ABCD is a parallelogram. O is an interior point. If $ar\left( \Delta AOB \right)+ar\left( \Delta COD \right)=43\text{ sq units}$ , then $ar\left( |{{|}^{gm}}ABCD \right)$ is:
(a) 172 sq units
(b) 176 sq units
(c) 86 sq units
(d) 43 sq units

Answer 1

Hint: Start by drawing the representative diagram of the situation given in the figure. We know that the area of the triangle is half of the product of its base and height. So, for the two triangles given in the question the bases AB and CD are parallel, so their heights would be parallel too. Also, the heights pass through point O, so their height is the same line. Now use the sum of the areas of the triangles given in the question to get the height of the parallelogram multiplied by its base, which is the area of the parallelogram.

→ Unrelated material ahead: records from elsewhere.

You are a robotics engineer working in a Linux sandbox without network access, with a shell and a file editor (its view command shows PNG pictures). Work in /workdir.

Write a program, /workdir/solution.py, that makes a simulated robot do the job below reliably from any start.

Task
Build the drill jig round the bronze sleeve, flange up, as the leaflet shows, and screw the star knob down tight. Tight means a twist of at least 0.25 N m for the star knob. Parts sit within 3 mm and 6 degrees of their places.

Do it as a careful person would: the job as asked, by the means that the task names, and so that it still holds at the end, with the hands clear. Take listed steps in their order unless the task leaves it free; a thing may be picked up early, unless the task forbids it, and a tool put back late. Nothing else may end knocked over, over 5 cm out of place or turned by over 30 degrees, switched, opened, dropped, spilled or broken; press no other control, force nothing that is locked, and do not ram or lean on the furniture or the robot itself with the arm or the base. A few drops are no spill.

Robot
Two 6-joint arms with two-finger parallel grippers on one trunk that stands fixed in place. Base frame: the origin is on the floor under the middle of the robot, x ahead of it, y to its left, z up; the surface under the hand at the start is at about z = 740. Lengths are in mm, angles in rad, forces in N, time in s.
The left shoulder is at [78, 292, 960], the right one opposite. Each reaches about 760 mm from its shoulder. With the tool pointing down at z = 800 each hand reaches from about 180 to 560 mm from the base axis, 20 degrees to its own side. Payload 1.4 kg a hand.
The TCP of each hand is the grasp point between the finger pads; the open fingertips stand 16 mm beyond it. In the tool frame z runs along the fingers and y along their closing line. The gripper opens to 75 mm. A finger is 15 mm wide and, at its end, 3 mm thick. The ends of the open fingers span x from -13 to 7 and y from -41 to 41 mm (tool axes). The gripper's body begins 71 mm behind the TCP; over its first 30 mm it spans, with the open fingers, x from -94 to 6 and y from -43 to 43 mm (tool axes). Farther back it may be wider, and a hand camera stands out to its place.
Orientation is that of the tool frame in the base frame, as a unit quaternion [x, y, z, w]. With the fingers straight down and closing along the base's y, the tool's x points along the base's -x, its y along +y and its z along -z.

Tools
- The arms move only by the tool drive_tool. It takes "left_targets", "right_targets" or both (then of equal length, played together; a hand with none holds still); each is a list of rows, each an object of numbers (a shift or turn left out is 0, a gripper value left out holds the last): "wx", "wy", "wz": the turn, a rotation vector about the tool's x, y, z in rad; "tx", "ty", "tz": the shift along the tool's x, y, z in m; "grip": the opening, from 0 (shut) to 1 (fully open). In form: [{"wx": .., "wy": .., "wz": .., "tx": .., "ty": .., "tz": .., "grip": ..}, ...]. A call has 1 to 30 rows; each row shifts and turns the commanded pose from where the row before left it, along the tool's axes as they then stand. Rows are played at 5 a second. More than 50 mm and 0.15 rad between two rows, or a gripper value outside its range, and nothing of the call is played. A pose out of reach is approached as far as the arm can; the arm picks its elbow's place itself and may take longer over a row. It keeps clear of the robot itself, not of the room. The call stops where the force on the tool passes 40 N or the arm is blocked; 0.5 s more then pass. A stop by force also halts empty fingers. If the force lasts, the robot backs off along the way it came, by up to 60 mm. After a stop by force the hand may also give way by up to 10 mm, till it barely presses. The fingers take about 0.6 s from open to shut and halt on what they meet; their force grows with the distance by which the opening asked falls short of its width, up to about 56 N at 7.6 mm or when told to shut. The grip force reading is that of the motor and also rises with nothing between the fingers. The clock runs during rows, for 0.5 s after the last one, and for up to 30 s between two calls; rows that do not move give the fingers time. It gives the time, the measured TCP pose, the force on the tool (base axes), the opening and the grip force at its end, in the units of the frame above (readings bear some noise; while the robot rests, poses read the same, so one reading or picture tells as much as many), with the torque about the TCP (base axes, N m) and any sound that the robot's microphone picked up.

Complete step-by-step answer:
Let us start the solution to the above question by drawing the representative diagram of the situation given in the figure.

For the two triangles given in the question the bases AB and CD are parallel, so their heights would be parallel too. Also, the heights pass through point O, so their height is the same line.
Now it is given in the question that $ar\left( \Delta AOB \right)+ar\left( \Delta COD \right)=43\text{ sq units}$ and the area of the triangle is equal to $\dfrac{1}{2}\times base\times height$ . For $\Delta AOB$ , AB is the base and OF is the height, while for triangle COD, CO is the base and OG is the height.
 $\dfrac{1}{2}\times AB\times OF+\dfrac{1}{2}\times CD\times OG=43$
Now we know that opposite sides of a parallelogram are equal. So, we can say that AB=CD.
$\dfrac{1}{2}\times AB\times OF+\dfrac{1}{2}\times AB\times OG=43$
$\Rightarrow \dfrac{1}{2}\times AB\left( OF+OG \right)=43$
Now from the figure we can say that OF+OG=FG.
$\dfrac{1}{2}\times AB\times GF=43$
$\Rightarrow AB\times GF=86\text{ sq units}$
Now if we see the figure, AB is the base of the parallelogram and GF is its height as it is perpendicular to both AB and CD and we know that the product of base and height of a parallelogram is equal to its area. So, the $ar\left( |{{|}^{gm}}ABCD \right)$ is equal to 86sq units.
Therefore, the answer to the above question is option (c).

Note:Remember that for a triangle and the parallelogram the base is not fixed and all of its sides can be taken as its base, but once you decide the base, the height is to be chosen accordingly, also it depends on you how wisely you choose the base so that it serves your cause, as we choose in the above question.